10. Add 500 µL of Wash Buffer II (with ethanol added) to the spin cartridge. Invert once to wash any potential residue from spin cartridge lid and let sit for 1 minute.
11. Centrifuge at 12,000 x g for 30 seconds at room temperature. Aspirate the flow-through.
12. Add 500 µL of Wash Buffer II (with ethanol added) to the spin cartridge, close cap and invert tube, and incubate at room temperature for 2 minutes.
a. NOTE: The inversion and incubation step facilitates better A260/A230 ratios.
13. Centrifuge at 12,000 x g for 30 seconds at room temperature. Aspirate the flow-through.

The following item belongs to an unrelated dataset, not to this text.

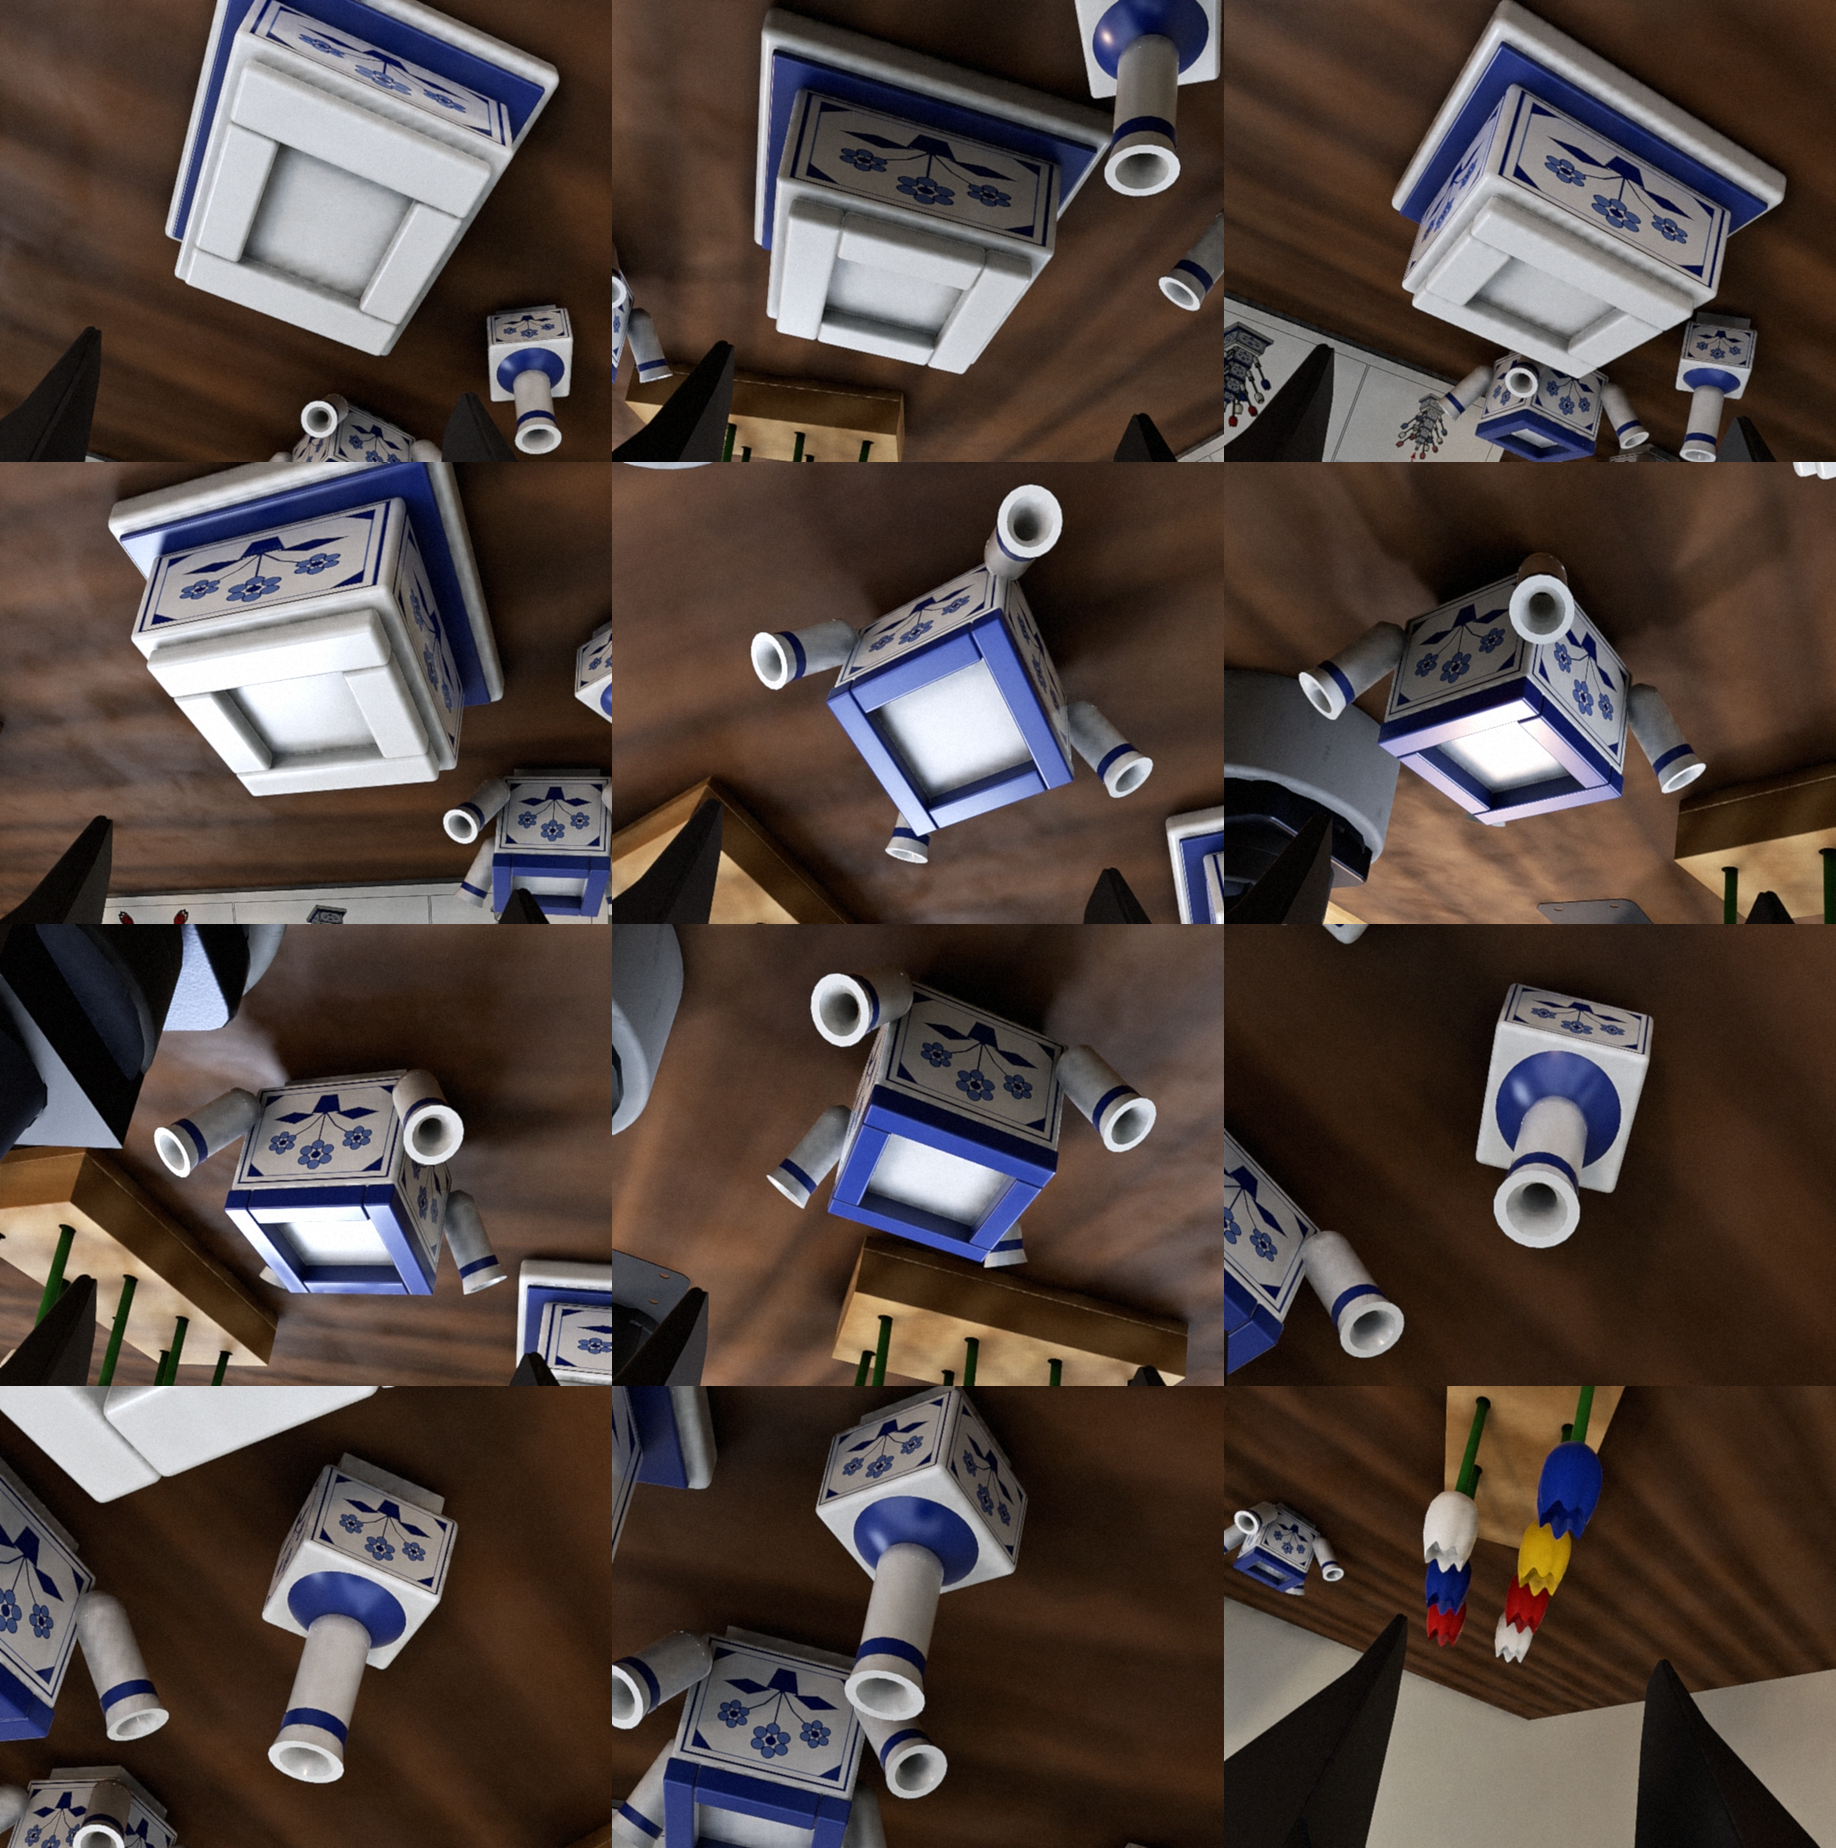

14. Centrifuge the spin cartridge for 4 minutes at 12,000 x g at room temperature to dry the membrane with bound RNA.
15. Discard the collection tube and insert the spin cartridge into a labeled recovery tube.
16. Add RNase-free water to the center of the spin cartridge in the appropriate volume:
a. NHBE and 16HBE cells: 150 µL for 24 mm, 100 µL for 12 mm, 50 µL for 6.5 mm
b. IMR90 and primary fibroblasts: 50 µL for 6-well and 40-50 µL for 12-well
17. Incubate at room temperature for 2 minutes.
18. Centrifuge the spin cartridge for 2 minutes at 12,000 x g at room temperature to elute the RNA from the membrane into the recovery tube.
a. NOTE: If low yield is expected, elute multiple times through the spin cartridge.
19. Discard columns, vortex samples, and short spin for 10 seconds to collect sample in the bottom of the tube.
20. Store purified RNA on ice, vortex, and use 2 µL to quantify and check sample purity using a Nanodrop Spectrophotometer.
21. Proceed with cDNA synthesis (refer to SOP-NHEERL/EPHD/CRB/SDM/2016-008-000) or store samples at -80oC.